A biópsia renal percutânea é realizada com o auxílio do ultrassom e com  anestesia local. A ultrassonografia pode localizar o polo inferior do rim, local mais  indicado por ter menor risco de perfuração de vasos importantes, além de determinar  o tamanho do órgão e a presença de cistos que possam exigir o uso do rim  contralateral. Após localizar o polo inferior, é feita uma marca na pele para identificar  o local de inserção da agulha de biópsia, o local é preparado e anestesiado. Com o  uso do ultrassom e da agulha, preferencialmente com mola e de calibre 16, pode ser  localizada a cápsula do polo inferior e fornecer anestesia para o trajeto da agulha.  Depois de uma pequena incisão na pele, a ultrassonografia é usada para guiar a  agulha diretamente no local a ser biopsiado25, 26

No hospital em estudo, as amostras foram coletadas predominantemente de  forma percutânea guiada por ultrassom. O paciente fica em decúbito ventral, é  realizado a antissepsia, aposição de campos e anestesia local. Em seguida, utiliza-se  a agulha 16×16 automática acoplada na pistola para biópsia, sendo biopsiado o polo  inferior do rim, removendo dois fragmentos, um deles é colocado em um frasco com  formol para ser analisado por microscopia óptica e o outro é colocado em um frasco  com solução de Michel para o exame de imunofluorescência.  

2.3.2. Processamento de microscopia óptica.  

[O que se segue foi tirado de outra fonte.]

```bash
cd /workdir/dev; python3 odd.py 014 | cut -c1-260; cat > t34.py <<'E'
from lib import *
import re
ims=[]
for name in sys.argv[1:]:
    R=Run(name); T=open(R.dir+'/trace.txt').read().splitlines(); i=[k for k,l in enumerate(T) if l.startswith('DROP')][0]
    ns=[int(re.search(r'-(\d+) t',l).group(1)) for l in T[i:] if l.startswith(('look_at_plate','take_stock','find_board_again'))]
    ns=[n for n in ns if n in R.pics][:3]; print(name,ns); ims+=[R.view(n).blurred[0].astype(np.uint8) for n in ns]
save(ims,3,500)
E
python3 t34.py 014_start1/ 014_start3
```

A inclusão em parafina consiste na substituição da água dos tecidos por  parafina, processo que proporciona firmeza e maciez suficientes para a realização  de cortes finos (5um), realizados por aparelhos denominados histotécnicos, os  quais, com a utilização de solventes como álcool e xilol, conseguem remover a água  presente nos tecidos. Após a inclusão em parafina, realizam-se cortes histológicos  em micrótomo com espessura de 5 (cinco) micrômetros e posterior coloração pelas  técnicas de HE (Hematoxilina-Eosina), Tricrômio de Masson, Ácido periódico de Schiff (PAS) e Prata Jones, para que então os cortes sejam examinados pelo  patologista27

2.3.3. Processamento de imunofluorescência 

Após realização dos cortes em tecido a fresco fixado em meio de Michel, as  lâminas foram colocadas na acetona P.A a -20°C (5 min) e, em seguida, na acetona  em temperatura ambiente (20 min). As lâminas são transferidas para um tampão de  lavagem (5 min) para remoção da acetona. É feita então a incubação do tecido com  o Ac primário (15 – 30 min) conjugado a um fluoróforo. Os seguintes anticorpos são  realizados em todas as lâminas: IgG, IgA, IgM, C1q, C3, Kappa, Lambda,  Fibrinogênio. As lâminas são transferidas para o tampão de lavagem (5 min), sendo  posteriormente lavadas com água destilada para remoção do tampão. Em seguida,  são montadas com meio de montagem e lamínula. 

2.4. Coleta e análise de dados 

O levantamento de casos foi realizado a partir de dados do APLIS® (Anatomic  Pathology Laboratory Information System), sistema de dados do laboratório de  Patologia ARGOS, centro de referência para onde são encaminhadas as biópsias  renais do HGF. A coleta de informações clínicas e laboratoriais de cada paciente foi  efetuada por meio da revisão de solicitações de estudo anatomopatológico  encaminhadas ao serviço juntamente com o material da biópsia, conforme o termo de  concordância do serviço e o termo de fiel depositário.  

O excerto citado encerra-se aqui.